I crash through a good half mile of woods before I see hints of light, the trees getting sparser. I break through them and there’s a different bank, overgrown and wild. I can’t tell if anything’s behind me because all I hear is the struggle of my own lungs gasping for air, and when they’ve finally settled, I listen.

There’s nothing.

And then I’m crying, I’m crying so hard and I can’t stop. I just want it to stop. I turn and there’s nothing there to turn to. I try to get a hold of myself as much as I can and I see—I see—

Pebbles skitter under my feet. I walk forward until I’m standing over a white Vespa, half-hidden in the trees, slopped onto its side, wearing weeks of neglect.





“you know that was there before? This whole time?”

“No,” I say.

“What were you doing out on the road in the first place, if you didn’t know?” Before I can answer, Sheriff Turner asks, “Was Penny with you that night? Were you lying to me?”

I’m in the backseat of his Explorer, behind the cage, and the space is getting smaller and smaller every mile. I try to think of anything but what I know. Penny’s Vespa in the woods. I shiver. I’m freezing but my skin is damp, sweaty. My eyes are swollen and sore from crying.

“I don’t feel well.”

“Answer the question.”

I don’t know if it’s right, that he’s asking me the question in the first place. But it never matters if it’s right, not in this town.

“I don’t—I can’t remember anything about that night, I told you…”

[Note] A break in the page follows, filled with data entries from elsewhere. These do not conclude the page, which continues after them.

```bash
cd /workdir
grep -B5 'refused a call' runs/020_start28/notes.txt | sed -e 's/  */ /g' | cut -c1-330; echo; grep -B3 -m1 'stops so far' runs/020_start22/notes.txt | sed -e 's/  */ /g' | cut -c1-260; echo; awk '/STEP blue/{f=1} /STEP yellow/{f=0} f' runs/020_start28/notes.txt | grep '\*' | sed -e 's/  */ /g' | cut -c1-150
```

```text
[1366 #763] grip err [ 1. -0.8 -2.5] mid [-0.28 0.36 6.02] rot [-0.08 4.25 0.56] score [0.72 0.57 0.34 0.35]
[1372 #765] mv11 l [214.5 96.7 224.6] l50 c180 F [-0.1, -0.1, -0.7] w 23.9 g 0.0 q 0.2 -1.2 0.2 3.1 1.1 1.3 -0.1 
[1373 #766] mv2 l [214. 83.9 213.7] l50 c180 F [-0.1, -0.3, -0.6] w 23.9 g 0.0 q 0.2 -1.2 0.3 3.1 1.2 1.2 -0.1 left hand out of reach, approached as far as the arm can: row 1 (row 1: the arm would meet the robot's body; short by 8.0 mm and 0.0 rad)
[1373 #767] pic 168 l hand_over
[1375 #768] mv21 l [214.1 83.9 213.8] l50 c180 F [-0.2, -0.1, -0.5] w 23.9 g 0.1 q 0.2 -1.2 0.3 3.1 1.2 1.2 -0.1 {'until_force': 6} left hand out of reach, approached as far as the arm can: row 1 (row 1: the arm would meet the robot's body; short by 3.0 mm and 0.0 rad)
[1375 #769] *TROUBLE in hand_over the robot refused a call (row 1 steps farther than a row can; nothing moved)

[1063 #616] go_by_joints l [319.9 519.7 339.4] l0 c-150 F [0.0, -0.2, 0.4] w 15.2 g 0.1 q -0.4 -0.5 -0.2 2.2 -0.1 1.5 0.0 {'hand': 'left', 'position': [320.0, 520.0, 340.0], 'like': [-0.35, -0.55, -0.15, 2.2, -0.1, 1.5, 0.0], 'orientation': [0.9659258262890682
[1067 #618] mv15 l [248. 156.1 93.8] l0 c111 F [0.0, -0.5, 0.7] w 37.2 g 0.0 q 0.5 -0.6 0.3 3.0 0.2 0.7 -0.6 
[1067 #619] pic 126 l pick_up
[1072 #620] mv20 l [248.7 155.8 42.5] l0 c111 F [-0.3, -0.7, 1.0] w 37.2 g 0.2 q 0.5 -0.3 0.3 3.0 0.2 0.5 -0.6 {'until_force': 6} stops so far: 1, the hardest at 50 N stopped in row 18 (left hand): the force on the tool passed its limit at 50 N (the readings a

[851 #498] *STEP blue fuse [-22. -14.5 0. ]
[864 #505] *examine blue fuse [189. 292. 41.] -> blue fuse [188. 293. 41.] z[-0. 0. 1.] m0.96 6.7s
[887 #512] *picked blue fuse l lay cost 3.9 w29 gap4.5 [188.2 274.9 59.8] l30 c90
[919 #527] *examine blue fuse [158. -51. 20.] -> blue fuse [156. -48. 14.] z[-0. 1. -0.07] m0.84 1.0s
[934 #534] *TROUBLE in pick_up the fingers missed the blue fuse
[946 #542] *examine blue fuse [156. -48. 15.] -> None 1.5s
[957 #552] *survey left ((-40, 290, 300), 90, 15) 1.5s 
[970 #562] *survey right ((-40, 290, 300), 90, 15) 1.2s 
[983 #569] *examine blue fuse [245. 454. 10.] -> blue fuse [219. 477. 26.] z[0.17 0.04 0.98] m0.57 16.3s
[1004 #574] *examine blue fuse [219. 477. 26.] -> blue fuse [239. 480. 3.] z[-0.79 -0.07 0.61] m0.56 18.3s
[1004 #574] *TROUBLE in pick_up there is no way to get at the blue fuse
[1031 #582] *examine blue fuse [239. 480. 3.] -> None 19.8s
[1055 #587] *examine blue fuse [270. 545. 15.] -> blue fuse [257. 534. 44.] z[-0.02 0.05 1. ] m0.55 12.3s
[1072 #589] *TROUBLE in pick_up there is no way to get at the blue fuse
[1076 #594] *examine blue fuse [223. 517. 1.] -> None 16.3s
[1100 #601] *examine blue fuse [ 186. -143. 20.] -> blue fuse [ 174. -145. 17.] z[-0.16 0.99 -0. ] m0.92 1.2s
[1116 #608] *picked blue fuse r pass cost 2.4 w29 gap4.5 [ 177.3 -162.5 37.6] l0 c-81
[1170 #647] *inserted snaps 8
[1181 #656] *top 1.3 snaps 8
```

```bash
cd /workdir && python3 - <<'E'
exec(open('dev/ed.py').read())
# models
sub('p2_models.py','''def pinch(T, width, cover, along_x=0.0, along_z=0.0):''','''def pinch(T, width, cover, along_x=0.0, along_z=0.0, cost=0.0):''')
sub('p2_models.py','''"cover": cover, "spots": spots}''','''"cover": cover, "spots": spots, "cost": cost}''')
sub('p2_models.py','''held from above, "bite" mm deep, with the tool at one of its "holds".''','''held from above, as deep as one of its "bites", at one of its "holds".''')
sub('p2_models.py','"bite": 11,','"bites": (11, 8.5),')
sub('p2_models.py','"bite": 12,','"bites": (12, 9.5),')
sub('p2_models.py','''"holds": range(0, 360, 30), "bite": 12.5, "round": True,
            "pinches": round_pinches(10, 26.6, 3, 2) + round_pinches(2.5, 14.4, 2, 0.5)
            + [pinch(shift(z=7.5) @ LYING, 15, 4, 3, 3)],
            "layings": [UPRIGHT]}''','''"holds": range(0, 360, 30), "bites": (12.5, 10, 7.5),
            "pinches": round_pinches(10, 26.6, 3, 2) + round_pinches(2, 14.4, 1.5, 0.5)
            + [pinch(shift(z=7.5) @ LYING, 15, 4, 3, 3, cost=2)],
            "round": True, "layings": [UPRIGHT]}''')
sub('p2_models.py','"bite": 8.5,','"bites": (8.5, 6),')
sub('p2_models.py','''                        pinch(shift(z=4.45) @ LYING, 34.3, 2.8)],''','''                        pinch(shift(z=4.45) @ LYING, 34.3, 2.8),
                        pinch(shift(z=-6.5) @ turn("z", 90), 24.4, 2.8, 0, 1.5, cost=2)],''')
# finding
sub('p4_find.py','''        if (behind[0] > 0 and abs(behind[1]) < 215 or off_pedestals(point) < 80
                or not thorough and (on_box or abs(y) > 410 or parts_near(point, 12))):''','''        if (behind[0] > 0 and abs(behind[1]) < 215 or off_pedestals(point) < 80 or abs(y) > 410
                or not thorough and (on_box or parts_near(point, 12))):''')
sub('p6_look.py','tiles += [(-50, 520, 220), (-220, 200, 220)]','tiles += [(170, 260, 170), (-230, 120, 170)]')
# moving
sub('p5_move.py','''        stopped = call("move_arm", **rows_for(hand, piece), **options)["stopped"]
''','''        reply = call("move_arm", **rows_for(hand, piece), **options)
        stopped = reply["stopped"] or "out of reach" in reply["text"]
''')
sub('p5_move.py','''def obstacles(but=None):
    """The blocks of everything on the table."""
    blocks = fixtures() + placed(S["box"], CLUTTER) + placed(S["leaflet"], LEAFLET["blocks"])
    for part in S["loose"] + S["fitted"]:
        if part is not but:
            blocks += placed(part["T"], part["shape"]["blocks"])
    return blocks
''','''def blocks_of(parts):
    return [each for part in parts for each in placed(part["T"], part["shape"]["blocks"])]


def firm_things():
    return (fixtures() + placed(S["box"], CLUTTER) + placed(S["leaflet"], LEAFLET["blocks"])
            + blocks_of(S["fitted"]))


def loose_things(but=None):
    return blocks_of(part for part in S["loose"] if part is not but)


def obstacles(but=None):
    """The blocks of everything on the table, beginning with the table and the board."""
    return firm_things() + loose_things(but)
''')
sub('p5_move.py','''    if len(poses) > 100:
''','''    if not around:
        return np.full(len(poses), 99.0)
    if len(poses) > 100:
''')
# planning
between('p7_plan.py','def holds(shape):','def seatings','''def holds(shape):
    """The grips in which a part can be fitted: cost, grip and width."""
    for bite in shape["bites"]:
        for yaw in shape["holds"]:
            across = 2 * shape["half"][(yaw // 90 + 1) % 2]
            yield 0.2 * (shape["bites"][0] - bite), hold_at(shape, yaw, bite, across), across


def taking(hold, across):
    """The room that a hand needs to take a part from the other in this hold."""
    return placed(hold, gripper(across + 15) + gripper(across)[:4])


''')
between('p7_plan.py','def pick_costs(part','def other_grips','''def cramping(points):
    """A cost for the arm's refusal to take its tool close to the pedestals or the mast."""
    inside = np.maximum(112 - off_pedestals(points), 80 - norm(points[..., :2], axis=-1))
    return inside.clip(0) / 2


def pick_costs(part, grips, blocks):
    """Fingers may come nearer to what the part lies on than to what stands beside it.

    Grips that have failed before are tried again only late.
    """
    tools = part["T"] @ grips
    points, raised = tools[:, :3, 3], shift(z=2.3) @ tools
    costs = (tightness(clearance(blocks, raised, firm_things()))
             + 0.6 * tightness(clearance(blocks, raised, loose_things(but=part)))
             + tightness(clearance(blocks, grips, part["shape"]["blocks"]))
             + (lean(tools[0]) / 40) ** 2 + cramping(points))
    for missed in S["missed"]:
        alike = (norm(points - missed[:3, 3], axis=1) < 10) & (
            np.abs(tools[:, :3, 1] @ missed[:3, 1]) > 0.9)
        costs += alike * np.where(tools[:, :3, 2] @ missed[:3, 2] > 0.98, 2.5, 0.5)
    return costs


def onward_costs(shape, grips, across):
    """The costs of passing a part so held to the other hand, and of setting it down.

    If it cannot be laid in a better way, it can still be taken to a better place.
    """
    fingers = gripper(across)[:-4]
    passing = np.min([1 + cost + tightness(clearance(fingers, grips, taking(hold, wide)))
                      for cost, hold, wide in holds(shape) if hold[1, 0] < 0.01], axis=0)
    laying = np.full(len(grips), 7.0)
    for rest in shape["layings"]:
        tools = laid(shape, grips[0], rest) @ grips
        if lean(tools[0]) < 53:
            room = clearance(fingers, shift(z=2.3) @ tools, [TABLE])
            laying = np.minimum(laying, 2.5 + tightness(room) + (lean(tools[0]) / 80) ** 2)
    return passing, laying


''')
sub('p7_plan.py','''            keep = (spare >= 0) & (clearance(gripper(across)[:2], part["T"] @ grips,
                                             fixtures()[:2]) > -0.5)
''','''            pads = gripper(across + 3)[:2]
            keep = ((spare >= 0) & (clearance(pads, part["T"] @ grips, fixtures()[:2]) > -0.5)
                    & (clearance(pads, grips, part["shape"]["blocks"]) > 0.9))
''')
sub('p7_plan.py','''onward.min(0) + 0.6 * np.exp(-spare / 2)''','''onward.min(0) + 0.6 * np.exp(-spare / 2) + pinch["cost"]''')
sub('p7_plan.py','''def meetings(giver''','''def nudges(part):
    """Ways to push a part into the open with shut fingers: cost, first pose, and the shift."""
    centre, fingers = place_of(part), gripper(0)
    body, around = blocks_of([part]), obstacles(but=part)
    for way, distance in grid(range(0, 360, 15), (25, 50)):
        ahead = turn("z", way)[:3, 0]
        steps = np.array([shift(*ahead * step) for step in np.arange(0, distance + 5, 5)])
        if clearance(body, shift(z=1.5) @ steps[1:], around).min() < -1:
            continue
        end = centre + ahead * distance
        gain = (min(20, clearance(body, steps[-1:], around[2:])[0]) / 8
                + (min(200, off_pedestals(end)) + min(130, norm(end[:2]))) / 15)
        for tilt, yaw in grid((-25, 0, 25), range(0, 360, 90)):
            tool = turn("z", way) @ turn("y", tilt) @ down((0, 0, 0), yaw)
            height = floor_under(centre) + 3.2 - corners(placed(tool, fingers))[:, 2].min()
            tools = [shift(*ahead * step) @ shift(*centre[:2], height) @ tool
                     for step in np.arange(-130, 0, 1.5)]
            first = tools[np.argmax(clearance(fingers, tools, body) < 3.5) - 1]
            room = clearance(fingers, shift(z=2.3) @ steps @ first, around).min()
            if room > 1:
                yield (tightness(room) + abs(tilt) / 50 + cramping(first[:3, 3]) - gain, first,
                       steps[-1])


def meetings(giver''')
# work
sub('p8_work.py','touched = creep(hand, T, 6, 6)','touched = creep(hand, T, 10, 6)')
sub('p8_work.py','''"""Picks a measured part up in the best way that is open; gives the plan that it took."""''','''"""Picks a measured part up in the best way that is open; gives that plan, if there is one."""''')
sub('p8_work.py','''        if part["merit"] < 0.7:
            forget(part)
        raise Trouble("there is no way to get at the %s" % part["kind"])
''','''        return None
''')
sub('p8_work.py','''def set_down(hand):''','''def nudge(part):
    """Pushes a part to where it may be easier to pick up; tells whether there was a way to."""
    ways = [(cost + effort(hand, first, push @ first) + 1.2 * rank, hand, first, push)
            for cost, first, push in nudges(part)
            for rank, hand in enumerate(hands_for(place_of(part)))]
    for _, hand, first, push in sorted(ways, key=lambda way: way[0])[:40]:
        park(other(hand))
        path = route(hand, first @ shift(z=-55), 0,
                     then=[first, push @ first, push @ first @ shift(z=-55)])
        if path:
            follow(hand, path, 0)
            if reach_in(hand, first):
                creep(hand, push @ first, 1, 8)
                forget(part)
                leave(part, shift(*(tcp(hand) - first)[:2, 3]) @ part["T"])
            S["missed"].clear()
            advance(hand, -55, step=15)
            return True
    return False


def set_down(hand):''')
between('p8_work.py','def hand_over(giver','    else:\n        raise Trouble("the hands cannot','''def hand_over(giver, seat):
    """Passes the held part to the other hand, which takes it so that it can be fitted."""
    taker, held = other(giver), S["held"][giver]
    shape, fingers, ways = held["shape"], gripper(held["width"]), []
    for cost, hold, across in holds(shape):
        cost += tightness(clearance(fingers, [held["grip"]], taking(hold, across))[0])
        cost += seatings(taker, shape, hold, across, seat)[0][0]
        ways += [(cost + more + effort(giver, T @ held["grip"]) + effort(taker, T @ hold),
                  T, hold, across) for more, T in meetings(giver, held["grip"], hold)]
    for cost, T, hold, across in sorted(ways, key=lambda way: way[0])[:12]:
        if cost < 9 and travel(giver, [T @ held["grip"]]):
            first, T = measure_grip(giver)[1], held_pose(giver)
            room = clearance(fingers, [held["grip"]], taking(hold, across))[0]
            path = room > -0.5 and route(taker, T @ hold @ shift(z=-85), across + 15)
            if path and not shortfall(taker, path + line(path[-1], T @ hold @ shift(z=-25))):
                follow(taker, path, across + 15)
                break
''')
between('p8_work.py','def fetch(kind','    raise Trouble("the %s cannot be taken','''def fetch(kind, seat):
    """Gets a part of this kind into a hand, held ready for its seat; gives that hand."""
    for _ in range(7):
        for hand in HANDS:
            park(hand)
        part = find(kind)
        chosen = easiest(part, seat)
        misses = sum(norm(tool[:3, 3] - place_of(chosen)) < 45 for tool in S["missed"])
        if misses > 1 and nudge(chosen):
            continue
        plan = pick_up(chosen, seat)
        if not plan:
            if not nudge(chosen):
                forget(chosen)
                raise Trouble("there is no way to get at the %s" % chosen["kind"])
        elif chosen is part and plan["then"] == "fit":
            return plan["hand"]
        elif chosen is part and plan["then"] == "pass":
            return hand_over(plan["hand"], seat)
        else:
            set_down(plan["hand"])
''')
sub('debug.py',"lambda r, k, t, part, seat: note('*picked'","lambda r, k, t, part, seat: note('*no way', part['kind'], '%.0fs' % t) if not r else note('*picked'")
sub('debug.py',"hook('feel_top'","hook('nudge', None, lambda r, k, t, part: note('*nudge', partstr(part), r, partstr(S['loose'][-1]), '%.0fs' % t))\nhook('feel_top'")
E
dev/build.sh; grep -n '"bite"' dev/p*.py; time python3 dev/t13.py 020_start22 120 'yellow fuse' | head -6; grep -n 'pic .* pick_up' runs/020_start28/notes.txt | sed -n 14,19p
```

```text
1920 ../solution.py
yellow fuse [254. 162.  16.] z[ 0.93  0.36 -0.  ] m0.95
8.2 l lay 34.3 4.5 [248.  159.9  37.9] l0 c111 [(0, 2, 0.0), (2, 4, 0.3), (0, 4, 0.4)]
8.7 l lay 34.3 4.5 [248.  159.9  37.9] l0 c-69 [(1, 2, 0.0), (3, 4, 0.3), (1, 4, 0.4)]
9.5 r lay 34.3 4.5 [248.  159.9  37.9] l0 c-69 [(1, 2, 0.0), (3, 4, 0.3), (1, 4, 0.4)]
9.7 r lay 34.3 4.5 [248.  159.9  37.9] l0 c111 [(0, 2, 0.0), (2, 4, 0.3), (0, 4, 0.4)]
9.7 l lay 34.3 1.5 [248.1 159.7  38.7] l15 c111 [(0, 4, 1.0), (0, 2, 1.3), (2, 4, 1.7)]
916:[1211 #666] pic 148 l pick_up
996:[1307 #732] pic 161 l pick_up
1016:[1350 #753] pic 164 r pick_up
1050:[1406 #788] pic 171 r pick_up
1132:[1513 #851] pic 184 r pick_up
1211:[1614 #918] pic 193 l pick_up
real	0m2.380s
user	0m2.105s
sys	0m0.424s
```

“Then what were you doing out there in the first place? How could you just happen to find Penny’s Vespa like that, if you didn’t know it was there the whole time?”

“I don’t know.”

“I don’t believe you.”

They came when I called them. I sat on the road, waiting until I saw the police and then I had to show them the Vespa, had to tell them if I touched it and where. Some of the questions, I didn’t have answers for, couldn’t think around the shock. Sheriff Turner shouldn’t even be here, but when he heard it was about her, and that I was involved, he came. He’s post-funeral; jumped out of one suit and into another. His whole face is pinched and ugly. Makes me afraid. I hate this man and I’m afraid of him.

“She was like a daughter to me.”

“I know,” I say.

“You best pray this don’t come back around to you, Romy.”

Mom and Todd pick me up at the sheriff’s department and by the time they get there, I’ve thrown up and they only find out because Joe Conway tells them. Mom puts her hands to my face and says, soft and surprised, “You have a fever.”

On the ride home, I struggle to keep my eyes open.

“Go upstairs, Romy,” Mom tells me when we get there.

I do what she says.

I go to my room and I peel out of my clothes.

By the time I’ve found my way into bed, I hear my mother in the bathroom, the water running. I drift. She comes in a few minutes later. The mattress dips and she starts me awake, a little, when she presses a cold washcloth against my forehead.

“What are you thinking?” she asks quietly, like she always does. “What on earth were you thinking?”

“It was a funeral,” I say because nothing feels like the wrong thing to say anymore. It’s not long before I hear her crying and it breaks my heart. I break her heart. I grip her hand and tell her it’s okay and don’t cry and you don’t have to cry but I can’t make myself convincing enough.





time passes or it doesn’t, but it must—because it has to.

When the fever breaks, I don’t know what girl is left.

I don’t know what I’ve done to myself.